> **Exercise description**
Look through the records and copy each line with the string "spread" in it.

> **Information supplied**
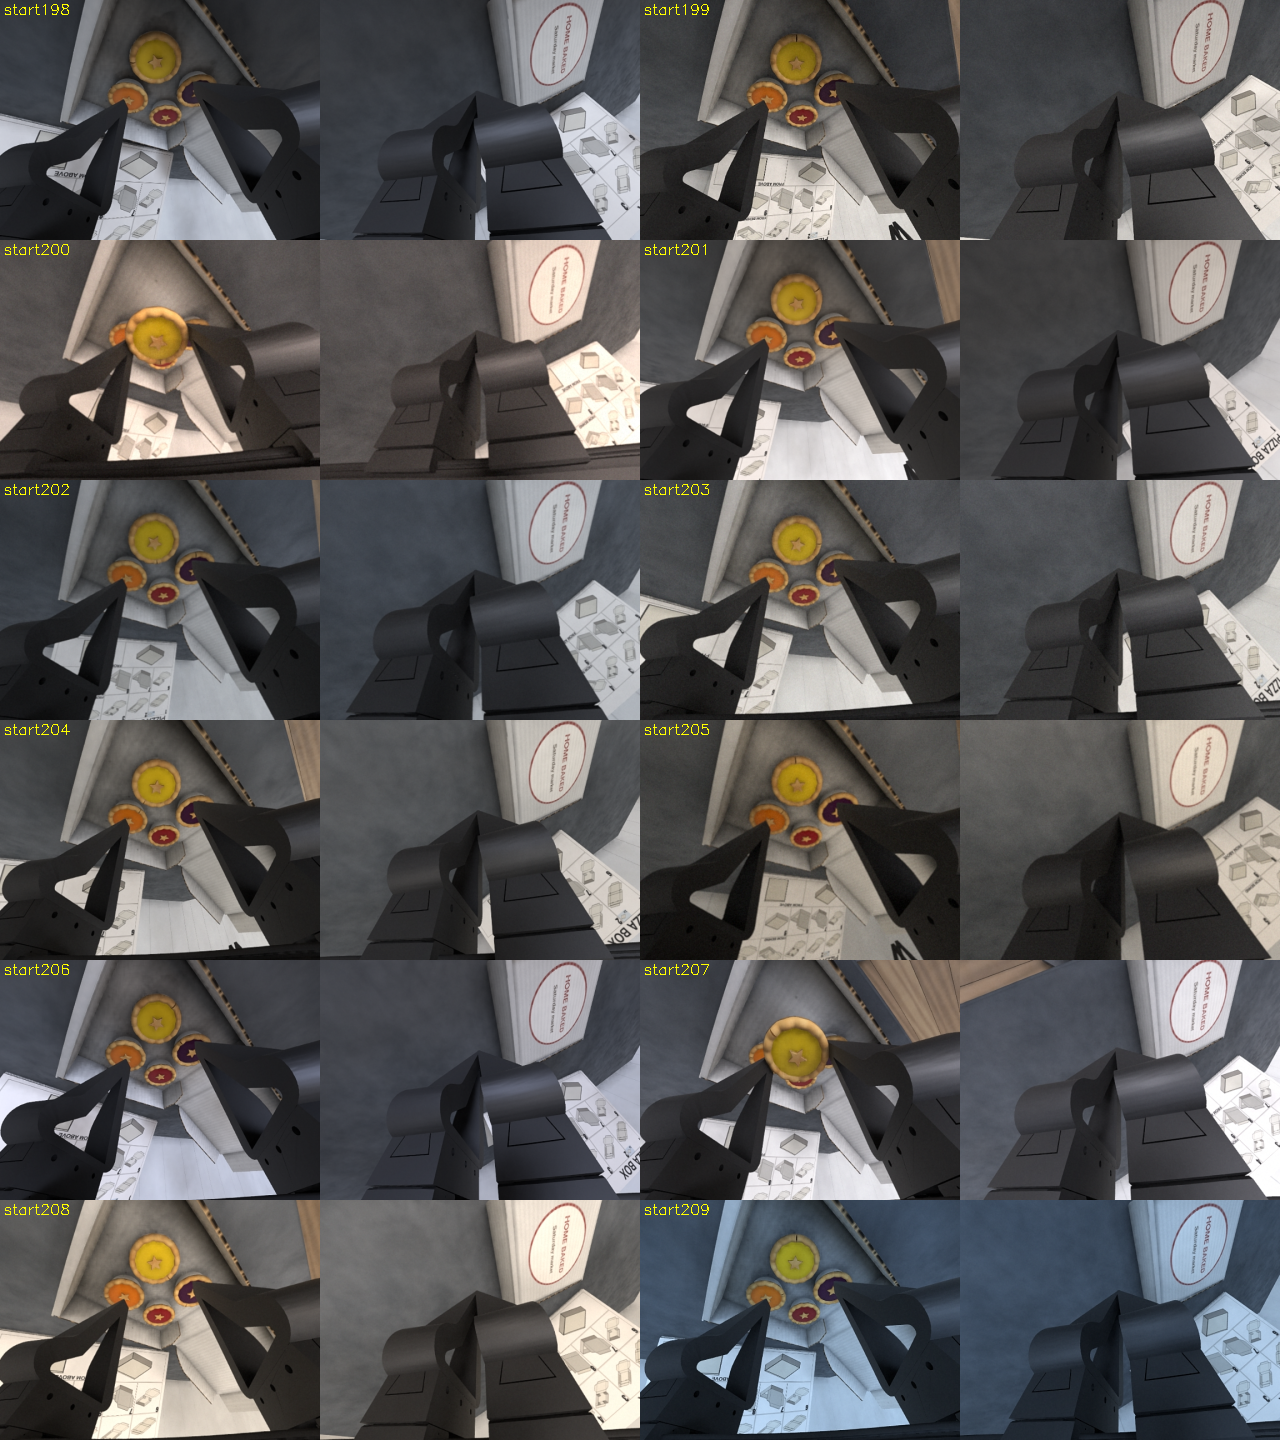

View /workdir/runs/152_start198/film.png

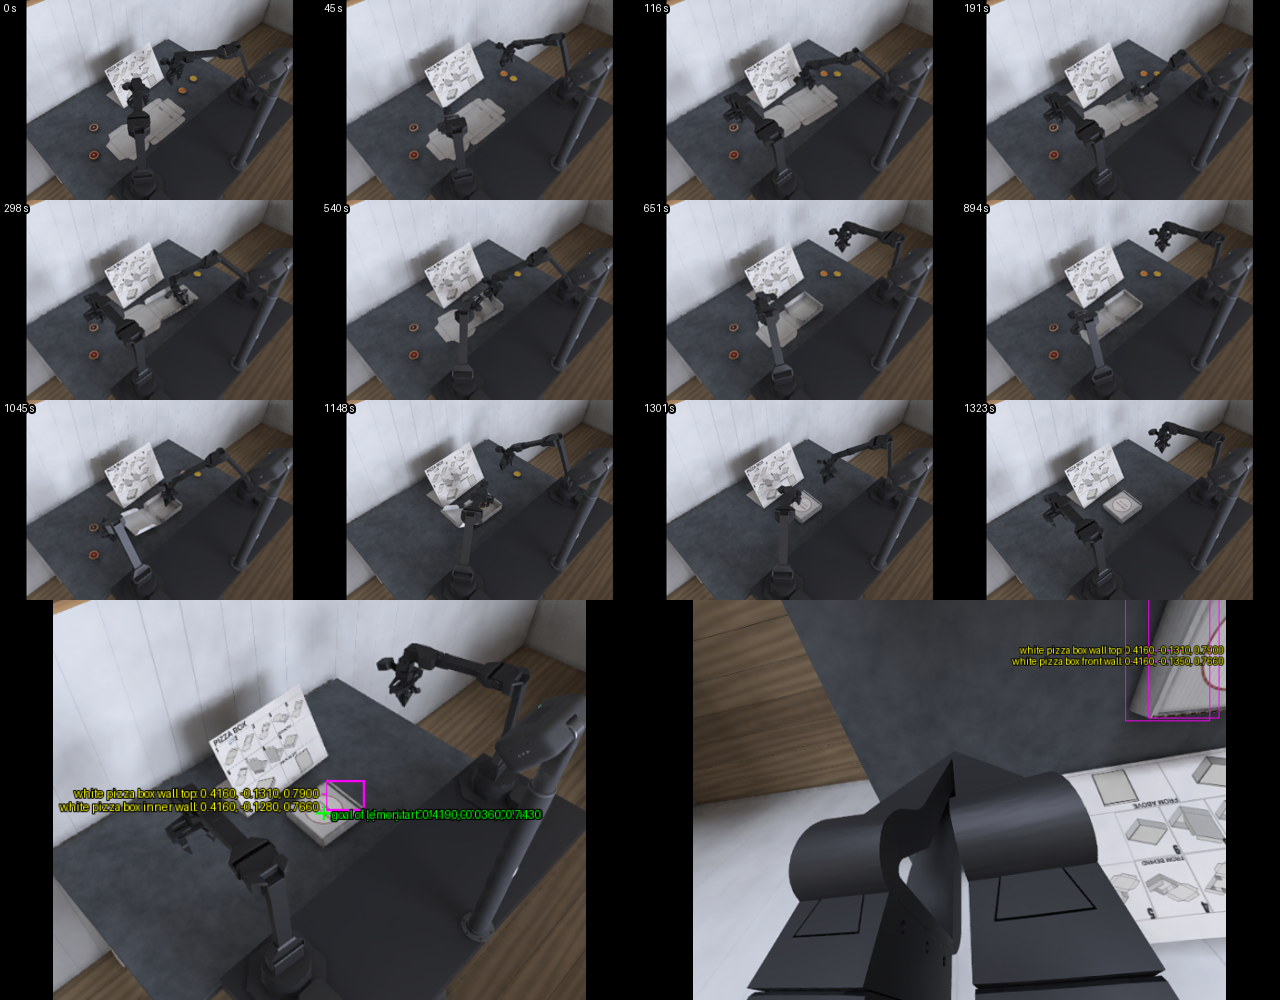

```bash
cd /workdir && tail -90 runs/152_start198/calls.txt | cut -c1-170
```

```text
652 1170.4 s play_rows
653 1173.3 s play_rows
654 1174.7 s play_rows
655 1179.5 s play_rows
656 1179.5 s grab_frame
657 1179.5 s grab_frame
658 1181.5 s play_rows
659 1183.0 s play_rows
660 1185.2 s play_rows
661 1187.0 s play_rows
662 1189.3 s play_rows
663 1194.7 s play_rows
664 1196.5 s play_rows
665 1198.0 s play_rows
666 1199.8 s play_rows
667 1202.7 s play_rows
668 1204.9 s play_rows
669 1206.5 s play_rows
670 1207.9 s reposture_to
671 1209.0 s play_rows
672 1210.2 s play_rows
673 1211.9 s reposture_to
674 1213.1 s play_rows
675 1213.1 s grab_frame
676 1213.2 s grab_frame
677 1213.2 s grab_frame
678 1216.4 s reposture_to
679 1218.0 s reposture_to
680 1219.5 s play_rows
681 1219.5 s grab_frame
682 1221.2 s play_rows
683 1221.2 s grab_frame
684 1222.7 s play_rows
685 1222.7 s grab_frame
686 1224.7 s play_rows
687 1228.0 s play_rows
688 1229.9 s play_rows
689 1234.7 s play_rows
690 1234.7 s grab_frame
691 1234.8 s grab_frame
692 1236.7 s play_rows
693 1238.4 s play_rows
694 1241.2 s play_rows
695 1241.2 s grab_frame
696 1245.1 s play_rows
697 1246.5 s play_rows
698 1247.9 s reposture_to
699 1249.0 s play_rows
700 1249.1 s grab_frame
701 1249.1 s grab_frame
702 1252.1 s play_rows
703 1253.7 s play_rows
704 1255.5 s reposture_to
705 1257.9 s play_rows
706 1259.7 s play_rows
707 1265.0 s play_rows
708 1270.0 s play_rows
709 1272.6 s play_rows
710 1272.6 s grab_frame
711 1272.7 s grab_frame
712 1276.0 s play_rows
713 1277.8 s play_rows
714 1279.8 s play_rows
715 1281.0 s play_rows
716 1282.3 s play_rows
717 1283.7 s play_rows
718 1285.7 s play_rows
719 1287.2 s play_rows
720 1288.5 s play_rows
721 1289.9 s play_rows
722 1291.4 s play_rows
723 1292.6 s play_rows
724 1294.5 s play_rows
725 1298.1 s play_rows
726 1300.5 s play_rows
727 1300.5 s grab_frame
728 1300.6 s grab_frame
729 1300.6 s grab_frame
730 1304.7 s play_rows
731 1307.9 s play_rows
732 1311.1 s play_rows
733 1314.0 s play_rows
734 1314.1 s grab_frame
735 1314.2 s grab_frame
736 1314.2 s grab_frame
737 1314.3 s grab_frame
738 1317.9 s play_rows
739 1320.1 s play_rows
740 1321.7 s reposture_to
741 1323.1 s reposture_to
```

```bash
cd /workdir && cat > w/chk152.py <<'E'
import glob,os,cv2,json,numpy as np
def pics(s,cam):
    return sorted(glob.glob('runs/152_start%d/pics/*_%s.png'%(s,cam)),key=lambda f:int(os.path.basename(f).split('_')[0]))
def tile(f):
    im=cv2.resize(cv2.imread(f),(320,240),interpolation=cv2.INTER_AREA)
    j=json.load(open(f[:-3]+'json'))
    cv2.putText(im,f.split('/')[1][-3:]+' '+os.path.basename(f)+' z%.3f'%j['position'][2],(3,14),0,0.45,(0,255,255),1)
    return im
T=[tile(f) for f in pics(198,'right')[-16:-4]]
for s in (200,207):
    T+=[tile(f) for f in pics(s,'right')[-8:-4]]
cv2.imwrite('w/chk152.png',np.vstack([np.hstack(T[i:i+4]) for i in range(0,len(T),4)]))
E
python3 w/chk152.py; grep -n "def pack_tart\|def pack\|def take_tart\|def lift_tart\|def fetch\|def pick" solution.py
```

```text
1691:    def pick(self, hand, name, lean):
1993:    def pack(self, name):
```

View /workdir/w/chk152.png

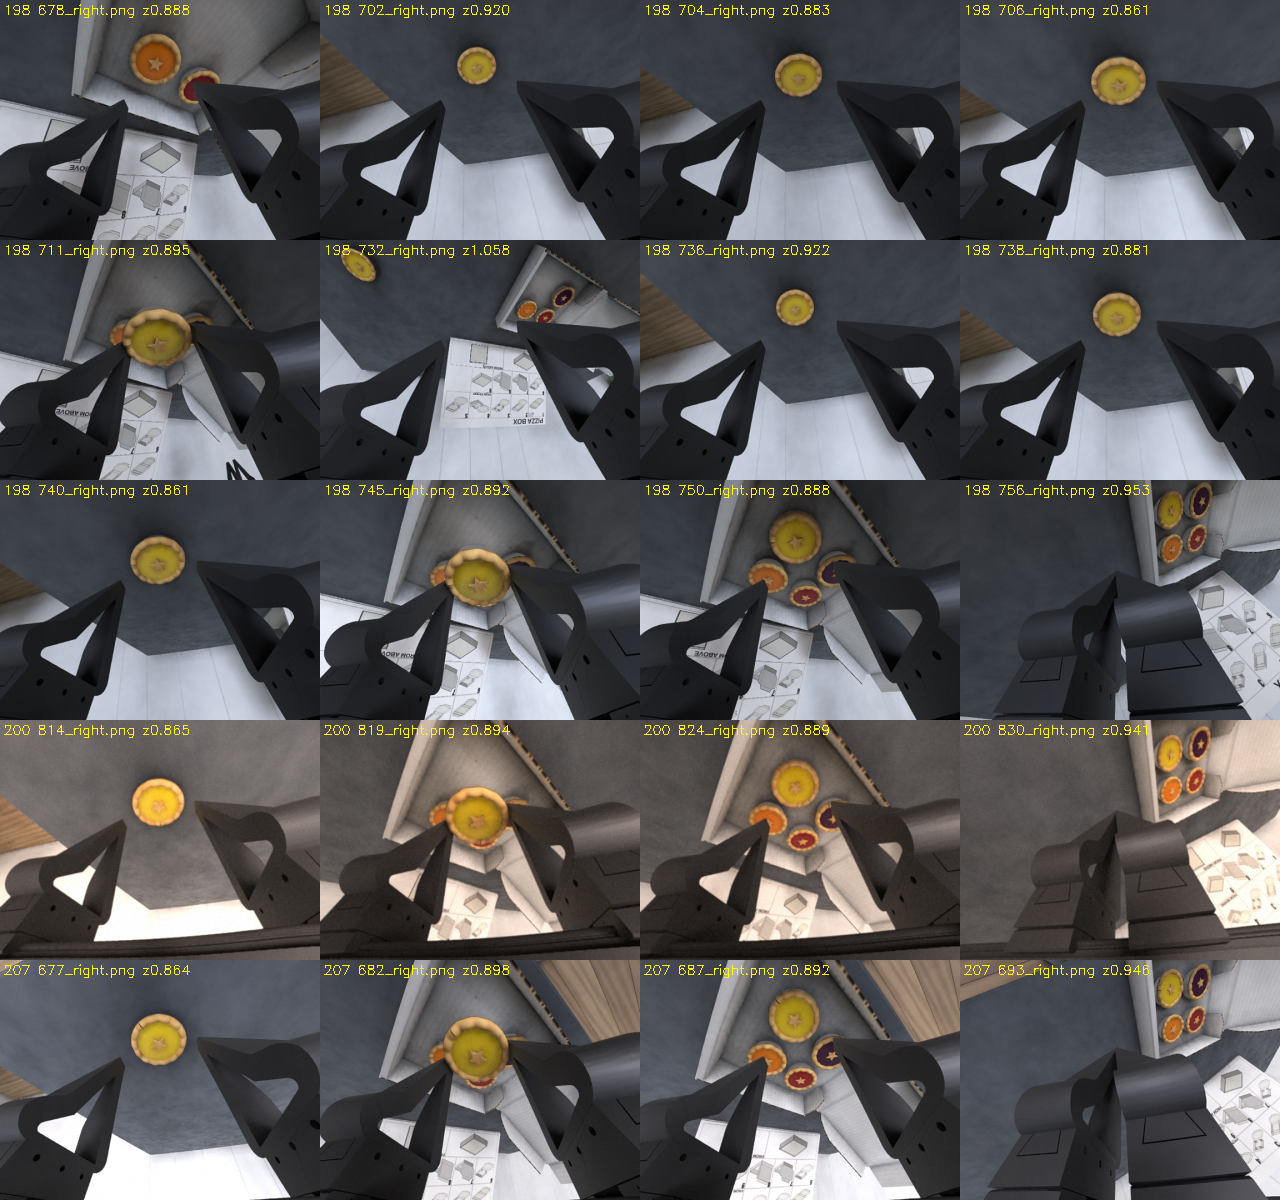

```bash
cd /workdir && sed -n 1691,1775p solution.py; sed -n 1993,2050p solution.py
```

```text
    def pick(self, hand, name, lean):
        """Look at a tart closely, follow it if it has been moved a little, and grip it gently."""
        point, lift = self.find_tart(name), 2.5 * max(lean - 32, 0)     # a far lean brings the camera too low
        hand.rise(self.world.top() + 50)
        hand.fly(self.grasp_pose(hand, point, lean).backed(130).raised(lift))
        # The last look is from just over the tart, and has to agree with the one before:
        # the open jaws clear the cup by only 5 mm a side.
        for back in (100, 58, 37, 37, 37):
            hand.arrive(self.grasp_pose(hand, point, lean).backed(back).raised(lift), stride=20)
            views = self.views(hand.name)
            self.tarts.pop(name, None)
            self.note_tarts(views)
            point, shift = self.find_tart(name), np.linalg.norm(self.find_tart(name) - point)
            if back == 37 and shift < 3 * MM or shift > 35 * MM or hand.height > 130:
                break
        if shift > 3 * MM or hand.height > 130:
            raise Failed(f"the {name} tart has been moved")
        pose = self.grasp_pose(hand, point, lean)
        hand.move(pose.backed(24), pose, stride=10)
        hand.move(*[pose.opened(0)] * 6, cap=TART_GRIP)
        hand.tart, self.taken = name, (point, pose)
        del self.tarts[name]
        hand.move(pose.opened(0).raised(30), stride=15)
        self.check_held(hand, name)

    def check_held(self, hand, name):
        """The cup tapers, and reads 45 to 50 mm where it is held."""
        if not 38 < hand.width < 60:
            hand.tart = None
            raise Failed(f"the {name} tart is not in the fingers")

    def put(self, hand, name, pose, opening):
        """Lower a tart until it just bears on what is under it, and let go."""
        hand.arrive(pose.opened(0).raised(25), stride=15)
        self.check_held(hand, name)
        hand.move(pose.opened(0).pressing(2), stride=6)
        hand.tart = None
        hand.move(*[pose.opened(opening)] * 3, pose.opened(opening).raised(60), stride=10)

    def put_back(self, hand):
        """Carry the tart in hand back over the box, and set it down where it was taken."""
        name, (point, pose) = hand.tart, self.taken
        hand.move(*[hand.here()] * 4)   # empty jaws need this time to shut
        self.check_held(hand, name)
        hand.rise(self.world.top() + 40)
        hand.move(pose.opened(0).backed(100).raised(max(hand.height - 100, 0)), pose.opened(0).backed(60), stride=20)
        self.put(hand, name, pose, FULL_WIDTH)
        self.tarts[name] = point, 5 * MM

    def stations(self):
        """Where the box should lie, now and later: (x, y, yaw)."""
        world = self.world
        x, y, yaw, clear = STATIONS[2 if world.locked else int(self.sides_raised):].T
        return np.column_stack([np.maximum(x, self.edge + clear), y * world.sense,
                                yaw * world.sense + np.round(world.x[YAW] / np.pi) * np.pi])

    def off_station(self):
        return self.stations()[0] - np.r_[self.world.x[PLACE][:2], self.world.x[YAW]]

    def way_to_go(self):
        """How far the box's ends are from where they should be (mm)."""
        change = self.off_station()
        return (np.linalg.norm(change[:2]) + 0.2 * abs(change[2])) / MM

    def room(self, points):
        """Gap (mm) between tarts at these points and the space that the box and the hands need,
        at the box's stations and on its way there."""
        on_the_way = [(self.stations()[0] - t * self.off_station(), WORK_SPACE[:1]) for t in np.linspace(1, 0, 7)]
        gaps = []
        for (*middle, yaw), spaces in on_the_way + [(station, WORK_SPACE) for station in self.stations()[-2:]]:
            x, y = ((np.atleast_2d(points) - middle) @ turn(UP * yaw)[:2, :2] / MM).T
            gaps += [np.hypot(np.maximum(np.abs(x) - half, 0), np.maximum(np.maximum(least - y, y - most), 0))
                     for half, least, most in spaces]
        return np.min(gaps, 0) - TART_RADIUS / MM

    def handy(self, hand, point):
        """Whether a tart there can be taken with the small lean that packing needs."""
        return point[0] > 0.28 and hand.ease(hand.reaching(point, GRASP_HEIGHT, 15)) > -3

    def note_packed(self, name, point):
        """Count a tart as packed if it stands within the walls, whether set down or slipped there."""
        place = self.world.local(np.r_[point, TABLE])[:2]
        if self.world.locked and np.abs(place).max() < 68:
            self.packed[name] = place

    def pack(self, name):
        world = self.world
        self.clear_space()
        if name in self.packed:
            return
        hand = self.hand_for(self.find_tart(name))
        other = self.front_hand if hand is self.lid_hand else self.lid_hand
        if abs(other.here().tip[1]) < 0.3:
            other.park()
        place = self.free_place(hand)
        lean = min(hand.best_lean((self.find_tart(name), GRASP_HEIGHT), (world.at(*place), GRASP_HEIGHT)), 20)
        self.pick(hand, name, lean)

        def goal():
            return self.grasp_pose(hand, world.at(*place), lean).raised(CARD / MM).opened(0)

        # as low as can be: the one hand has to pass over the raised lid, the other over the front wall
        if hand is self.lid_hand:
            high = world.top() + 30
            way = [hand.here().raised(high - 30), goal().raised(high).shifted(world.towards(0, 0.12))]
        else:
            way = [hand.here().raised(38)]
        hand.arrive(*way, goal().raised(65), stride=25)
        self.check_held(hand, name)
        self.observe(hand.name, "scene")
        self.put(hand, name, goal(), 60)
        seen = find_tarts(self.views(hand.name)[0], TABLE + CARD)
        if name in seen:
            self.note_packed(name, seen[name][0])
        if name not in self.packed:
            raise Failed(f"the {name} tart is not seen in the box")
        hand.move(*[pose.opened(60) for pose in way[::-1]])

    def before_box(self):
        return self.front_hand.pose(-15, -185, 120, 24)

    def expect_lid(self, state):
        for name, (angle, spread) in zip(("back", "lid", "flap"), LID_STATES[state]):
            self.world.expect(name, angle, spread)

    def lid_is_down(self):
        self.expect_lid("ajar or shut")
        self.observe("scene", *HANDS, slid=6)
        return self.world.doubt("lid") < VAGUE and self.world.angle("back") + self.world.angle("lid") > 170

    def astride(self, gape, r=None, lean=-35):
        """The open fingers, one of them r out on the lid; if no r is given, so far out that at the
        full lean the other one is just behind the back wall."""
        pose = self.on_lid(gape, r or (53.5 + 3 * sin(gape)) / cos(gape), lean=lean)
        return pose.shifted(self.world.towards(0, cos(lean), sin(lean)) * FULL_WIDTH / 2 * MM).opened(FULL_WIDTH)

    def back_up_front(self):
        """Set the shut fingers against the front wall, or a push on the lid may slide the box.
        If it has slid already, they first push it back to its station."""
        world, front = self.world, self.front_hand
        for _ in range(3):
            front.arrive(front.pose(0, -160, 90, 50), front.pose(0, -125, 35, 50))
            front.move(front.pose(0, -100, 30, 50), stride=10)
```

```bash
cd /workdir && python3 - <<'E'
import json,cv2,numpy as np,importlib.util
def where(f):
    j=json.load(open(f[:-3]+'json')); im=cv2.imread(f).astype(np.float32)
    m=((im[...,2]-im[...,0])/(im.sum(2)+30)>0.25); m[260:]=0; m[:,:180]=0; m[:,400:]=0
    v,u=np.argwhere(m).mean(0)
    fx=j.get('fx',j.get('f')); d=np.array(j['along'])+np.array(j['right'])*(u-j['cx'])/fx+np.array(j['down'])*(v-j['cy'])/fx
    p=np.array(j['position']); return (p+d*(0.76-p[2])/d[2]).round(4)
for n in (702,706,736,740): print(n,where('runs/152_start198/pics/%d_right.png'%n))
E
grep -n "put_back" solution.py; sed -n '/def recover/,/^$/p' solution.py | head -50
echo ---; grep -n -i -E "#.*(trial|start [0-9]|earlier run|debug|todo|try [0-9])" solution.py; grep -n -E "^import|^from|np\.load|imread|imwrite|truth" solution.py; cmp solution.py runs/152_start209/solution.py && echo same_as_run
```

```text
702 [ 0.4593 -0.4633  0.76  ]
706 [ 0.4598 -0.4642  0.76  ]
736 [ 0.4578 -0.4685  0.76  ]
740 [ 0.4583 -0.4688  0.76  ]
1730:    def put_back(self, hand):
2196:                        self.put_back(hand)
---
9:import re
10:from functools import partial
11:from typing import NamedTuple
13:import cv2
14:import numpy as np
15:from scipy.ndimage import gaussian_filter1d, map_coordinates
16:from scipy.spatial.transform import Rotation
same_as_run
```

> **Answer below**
        for name, (angle, spread) in zip(("back", "lid", "flap"), LID_STATES[state]):
            self.world.expect(name, angle, spread)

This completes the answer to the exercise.